BAJO TERAPIA

Un elenco efectivo que encabezan Héctor Díaz y Carlos Portaluppi se hace cargo de “Bajo terapia”, una comedia del primerizo Matías Del Federico que abreva sin tapujos en el éxito de “Toc toc”, con tres parejas en estado de autoanálisis, que se acaba de conocer en el porteño teatro Metropolitan.
Esas parejas están integradas por Díaz y Mercedes Scapola -con muchos años de convivencia y hastío-, Darío Lopilato y Manuela Pal -que no se deciden a implementar una convivencia- y Portaluppi y María Figueras, en apariencia la dupla más asentada, con notorio conservadurismo en el hombre y una tendencia peligrosa al alcohol en ella.
El mecanismo es simple y vuelve a apelar al terapeuta ausente, una heterodoxia que sólo parece posible en el teatro por lo imprevisible de sus consecuencias, y permite que el sexteto se explaye a la manera de cualquier fiesta o encuentro de amigos en los que se ventilen sus asuntos privados.
Así es que todos hablan y opinan sobre lo propio y lo ajeno, un tanto como en esos programas de TV donde se exponen las miserias personales a una escala inaudita, creándose una red de consecuencias de riesgo que sin embargo -en la TV y en esta obra- se terminan desinflando.
Eso en la realidad no pasaría, como lo sabe cualquiera que apele a la lógica, porque lo explosivo de las pulsiones y sus rebotes, en un ambiente cerrado -y más como lo muestra la escenografía de María Oswald- sólo podría conducir a un final apocalíptico como el de “Un dios salvaje”.
Claro que Matías Del Federico no es Yasmina Reza, autora de esa obra, ni Laurent Baffie, autor de “Toc toc”, y su propósito no es entrar en profundidades psicológicas sino en llenar una hora y media de teatro divertido que justifique el pago de una entrada.
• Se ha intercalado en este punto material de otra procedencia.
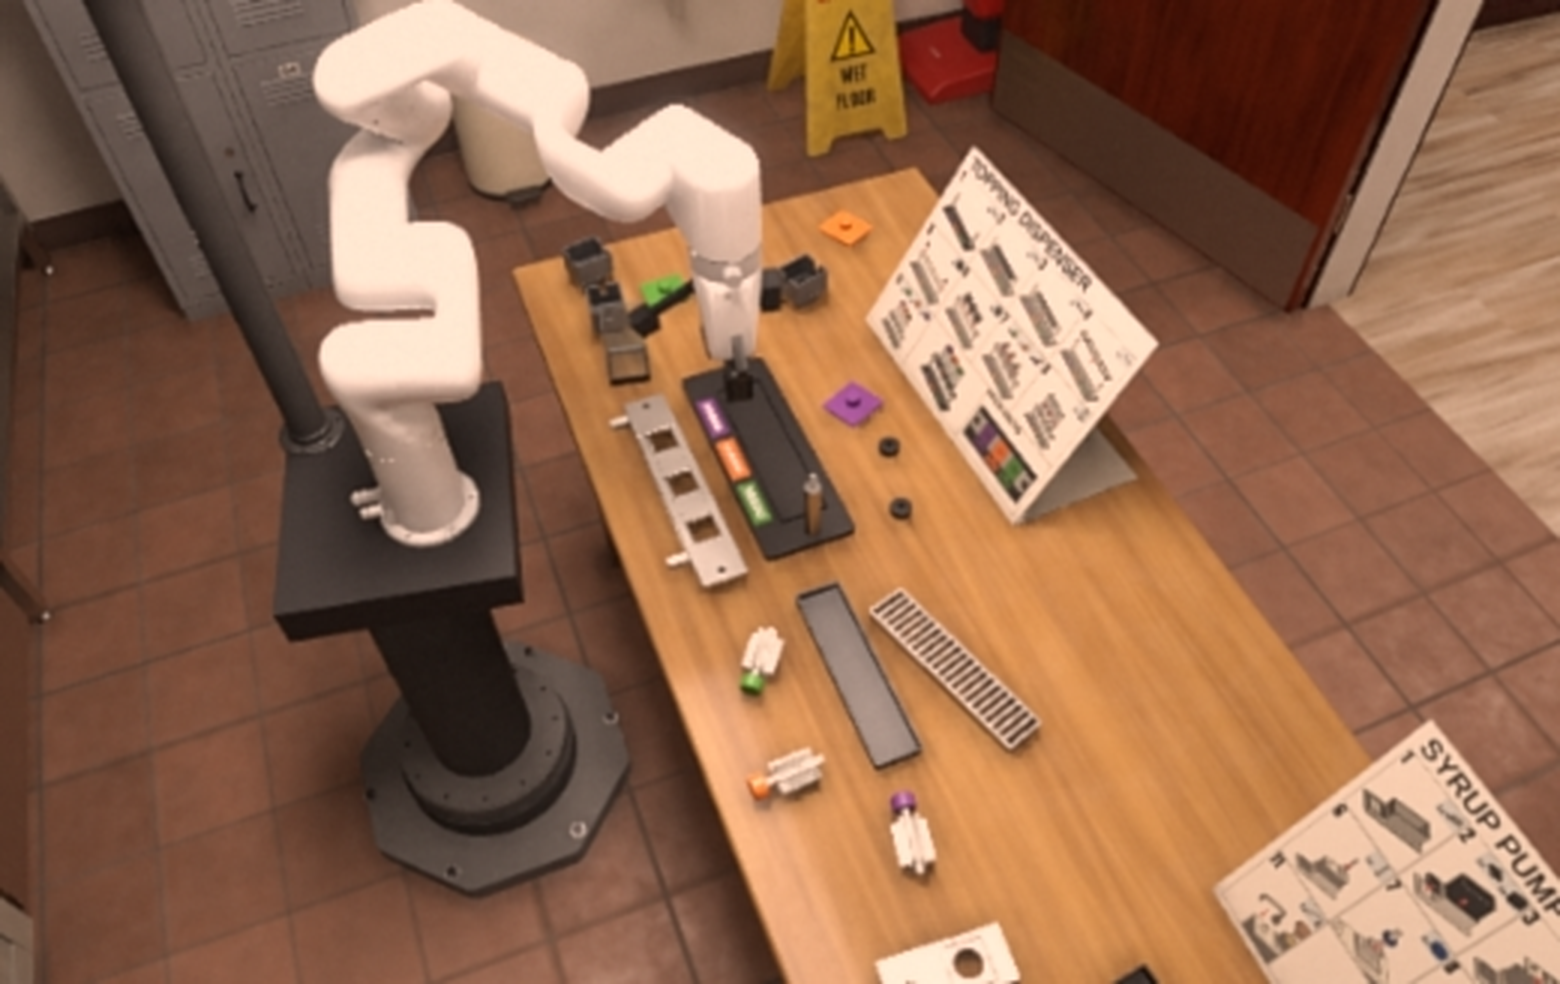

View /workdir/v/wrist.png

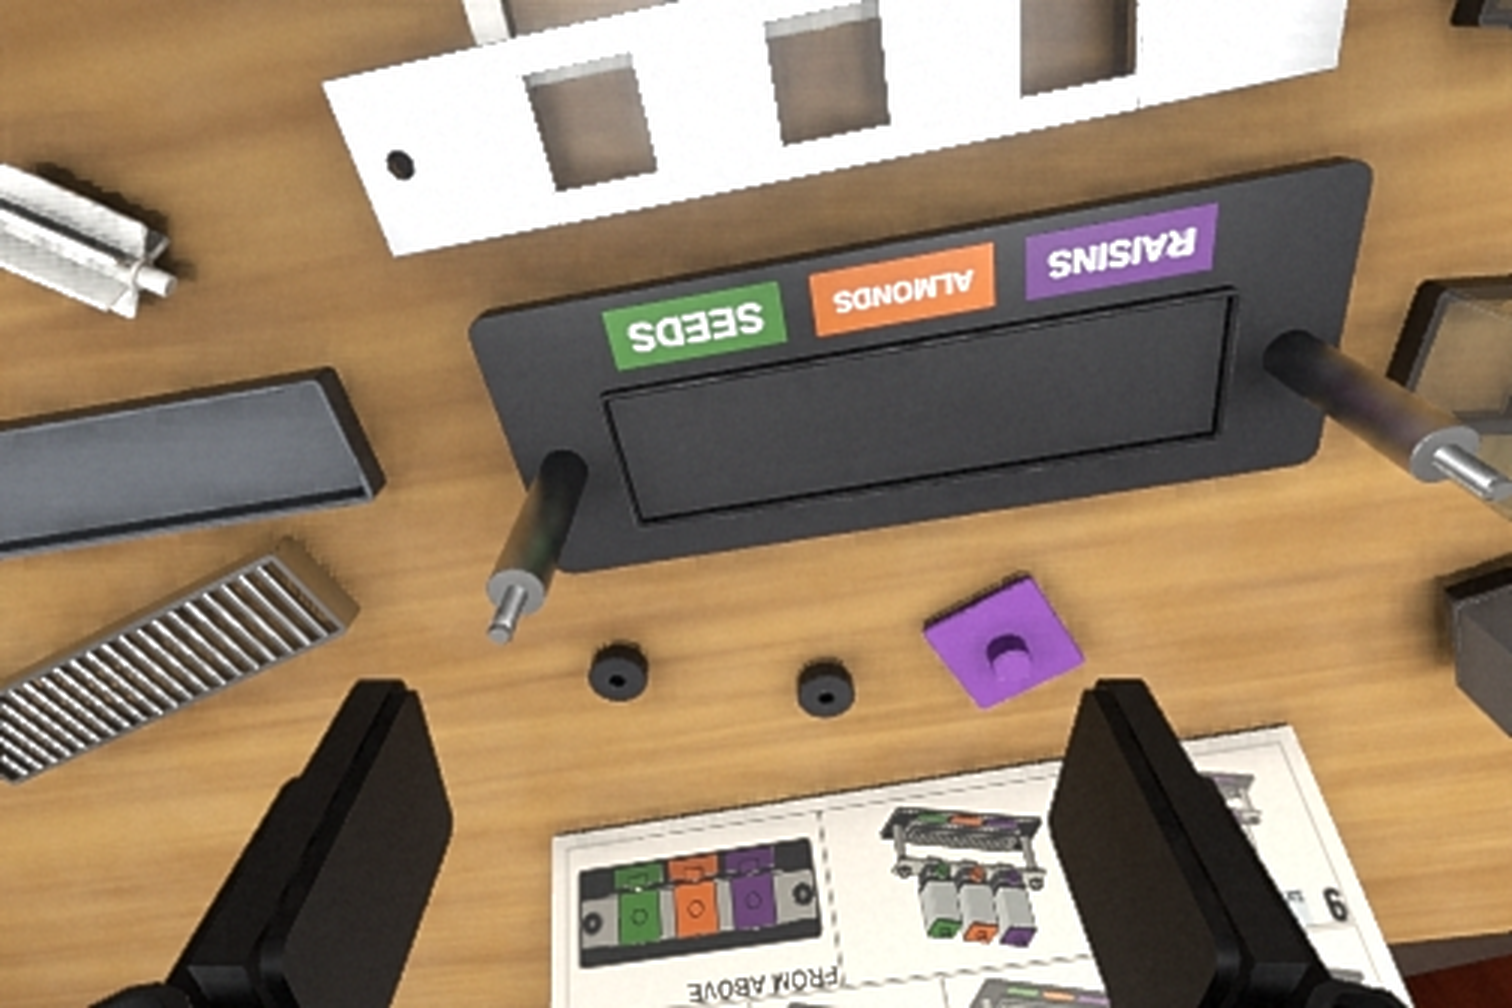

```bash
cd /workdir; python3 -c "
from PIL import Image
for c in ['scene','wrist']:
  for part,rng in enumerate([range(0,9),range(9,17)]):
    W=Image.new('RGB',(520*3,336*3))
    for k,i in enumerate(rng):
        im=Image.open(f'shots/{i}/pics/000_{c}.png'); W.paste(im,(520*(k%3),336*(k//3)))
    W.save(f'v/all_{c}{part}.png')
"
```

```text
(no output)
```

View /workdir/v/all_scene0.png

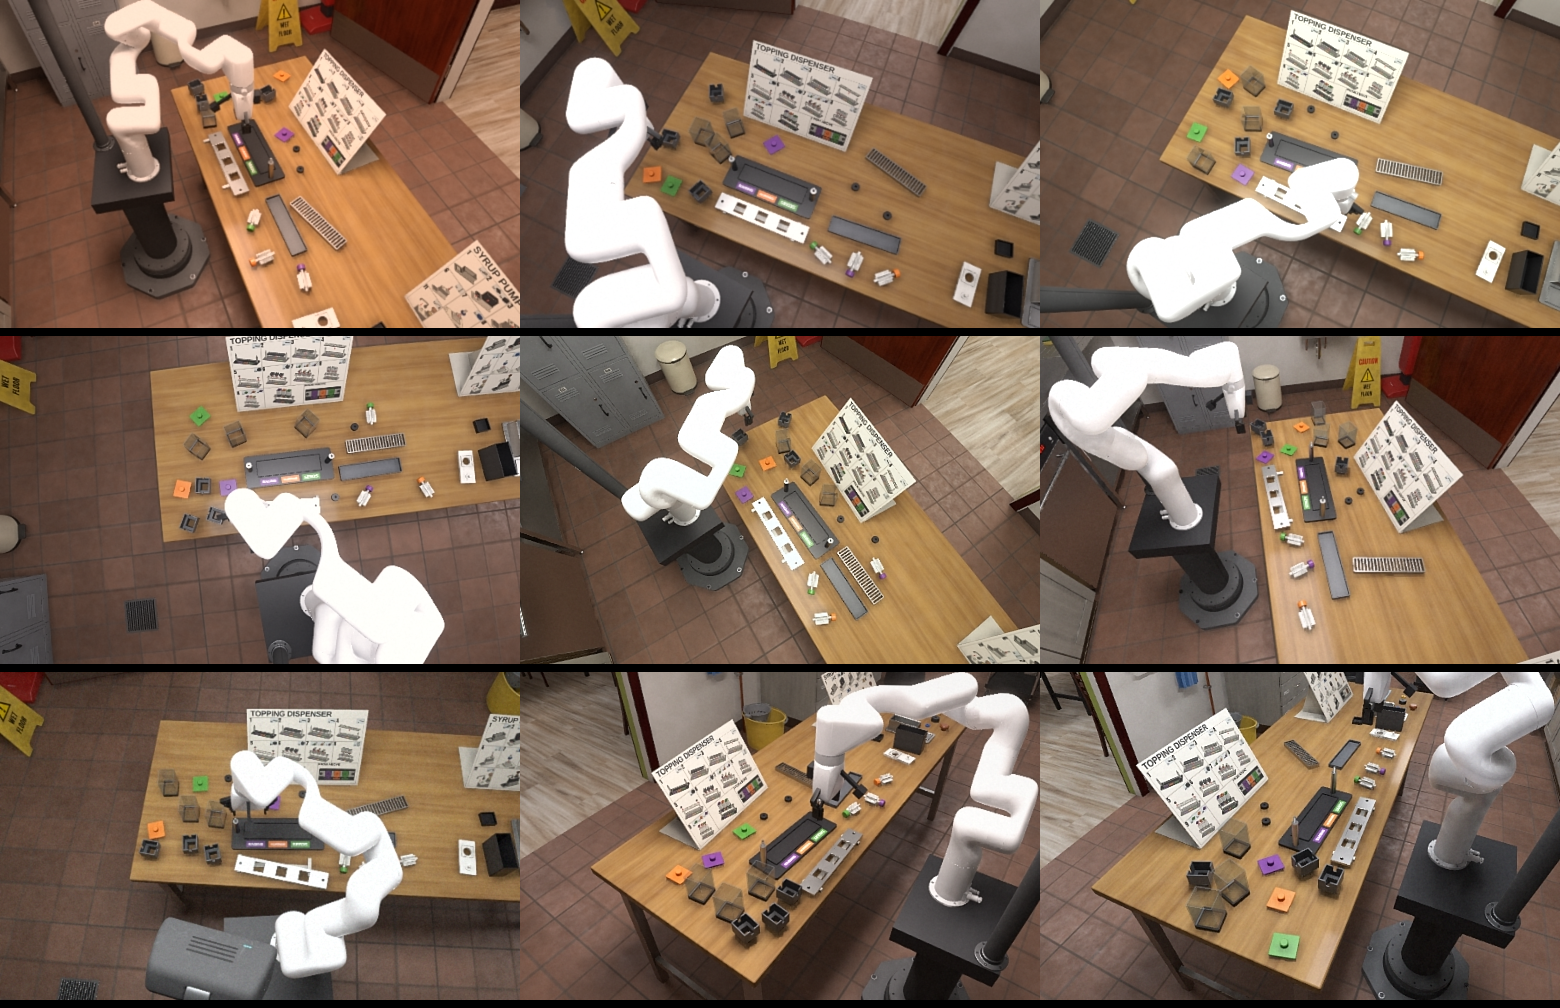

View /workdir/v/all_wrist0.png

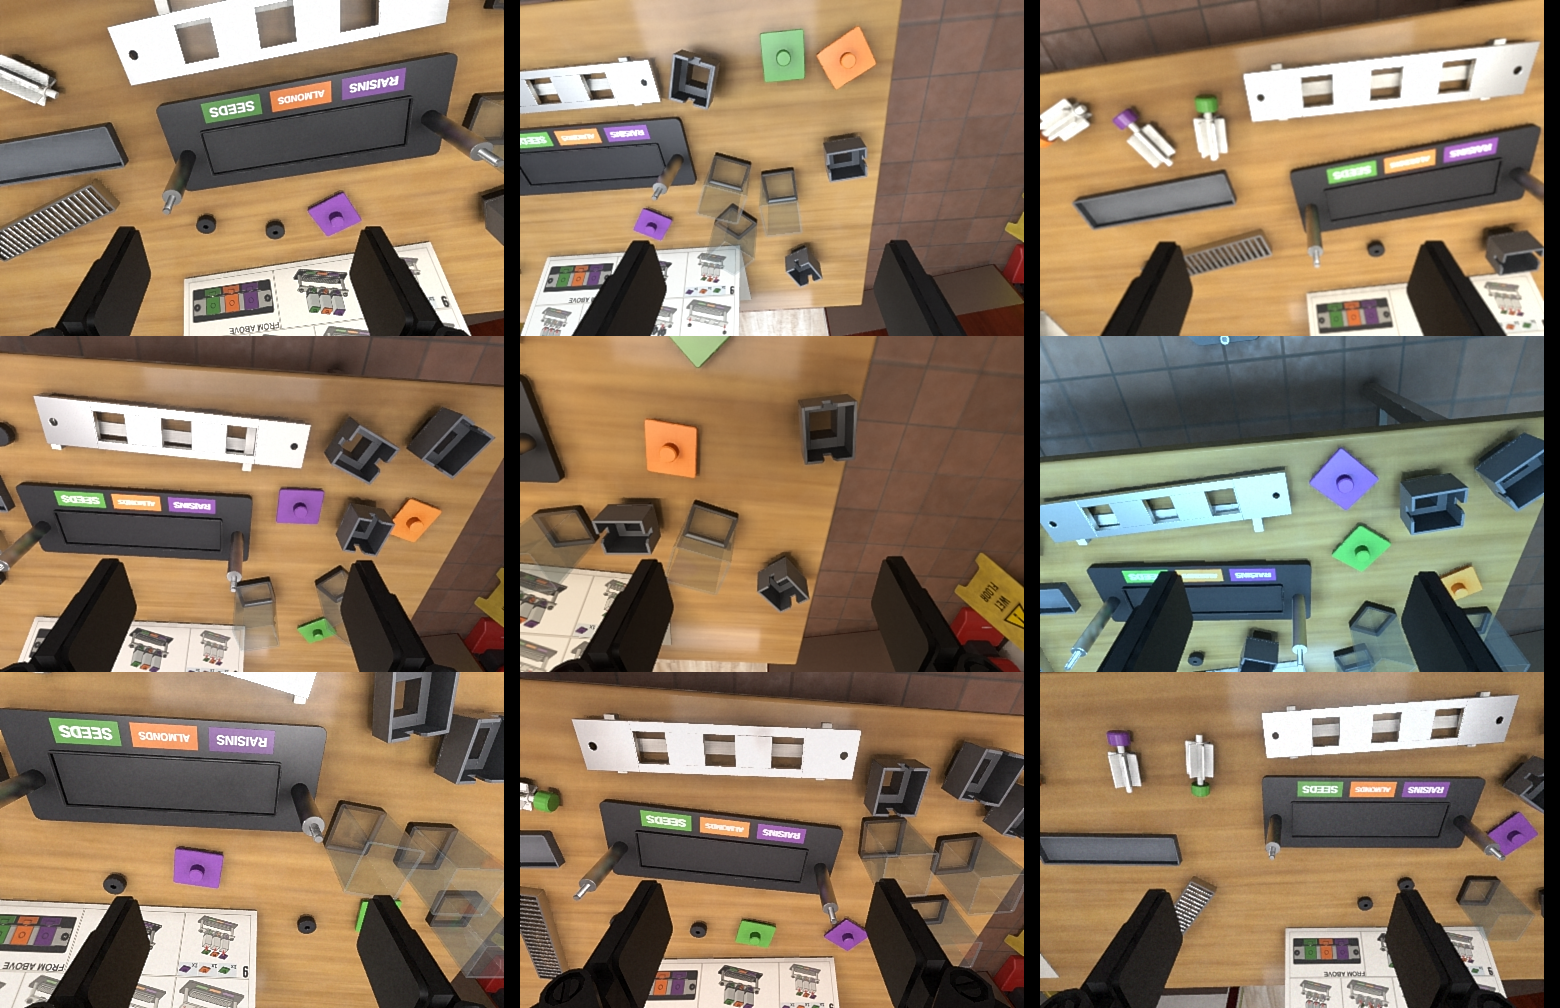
La historia profesional de Del Federico es curiosa, ya que como él mismo lo cuenta en el programa de mano, tuvo enormes dificultades para escribir su primera obra teatral -ésta- pero finalmente terminó ganando el primer premio del concurso “Contar 1”, organizado por la Asociación de Empresarios Teatrales, Argentores y la Asociación Argentina de Actores.
Es llamativo que un autor joven -nació en la provincia de Santa Fe en 1981- esté absolutamente alejado de todo riesgo de estilo y de todo interés de búsqueda y renovación -como antaño le pasó al director Daniel Veronese- y apunte al más comercial de los teatros comerciales, porque se sabe que con ayuda de la suerte puede ser un buen medio de vida y un salto a las autorías televisivas.
En ese sentido hay que agradecer la sinceridad del concurso: crear un fenómeno comercial llevando a la avenida Corrientes a nuevos autores argentinos para disfrute de un público de buen poder adquisitivo, aunque estén en las antípodas de Roberto “Tito” Cossa, Mauricio Kartun, Rafael Spregelburd, Ricardo Bartís u otros exagerados.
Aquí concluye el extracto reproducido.